Ce qu’il faut de terre à l’homme
Le génial auteur de L’Amour propre ou de Blessures d’amour propre revient avec l’adaptation d’une nouvelle de Léon Tolstoï, Ce qu’il faut de terre à l’homme. Si dans ses derniers albums Martin Veyron se moquait des déboires amoureux de petits bourgeois, il renverse ici la perspective en tournant en ridicule les appétits croissants des petites gens dans la Russie des Tsars. Le petit paysan Pacôme vivote avec sa famille sur son lopin de terre perdu en Sibérie et n’hésite pas, ni vu ni connu, à envoyer son troupeau paître chez le voisin. Mais un intendant agressif, mandaté par la propriétaire des lieux, dresse des amendes ou contraint à des travaux gratuits toute personne qui ne respecterait les limites de propriété. Trop pauvre ou dépendant à son goût, le petit Pacôme veut devenir grand et va faire racheter les terres de la Barynia. Le début de la fin…
Fable philosophique sur la vaine soif d’argent, conte moral sur les bas instincts, l’étonnant album de Martin Veyron fait mouche dans un registre où on ne l’attendait pas. Des terres, toujours plus de terres à ne savoir qu’en faire, le moujik Pacôme va faire l’amère expérience de l’insatisfaction de ses désirs. Il possède mais se perd, s’agite sans comprendre, aveuglé par son désir d’ascension. D’une logique implacable. S’inscrivant toujours dans une veine moraliste au sens noble du terme sans toutefois faire la leçon – la force de son talent –, Martin Veyron observe la société russe du XIXe siècle dans le respect du texte originel, nous dit ce qu’elle a d’actuel et en profite au passage pour égratigner ce qui le rebute : le capitalisme forcené et son absurde logique productiviste. Sur un ton neutre ou détaché qui ne s’interdit pas l’humour sagace, l’auteur décortique les travers du genre humain et semble s’amuser, comme un spectateur qui connaît déjà la fin de l’histoire, à voir tomber tout ce petit monde.
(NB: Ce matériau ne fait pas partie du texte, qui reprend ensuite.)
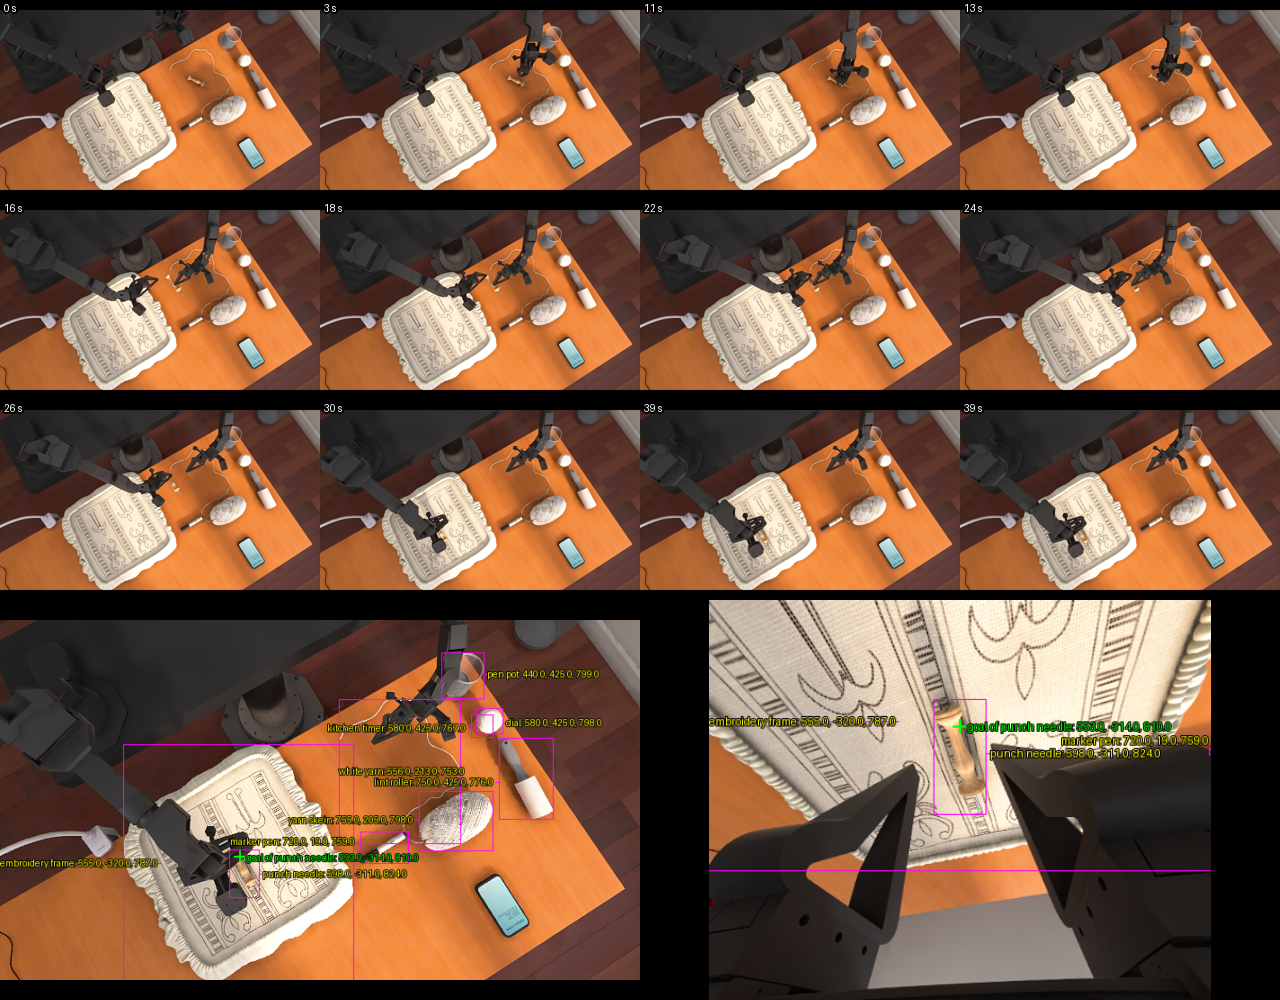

L’auteur se fait ici plus sérieux, plus grave dans une veine plus politique que sociale, sans perdre sa causticité et sa hauteur de vue.
Dialogues terre-à-terre ou piquants, horizons à perte de vue, distance ironique, Veyron met en scène avec élégance la fin des illusions par sa magnifique ligne claire, qui croque aussi des terres de désolation peuplées de blé, de vaches et de moutons superbement dessinés, là où les silences, à vrai dire, disent beaucoup de la vaine agitation des hommes.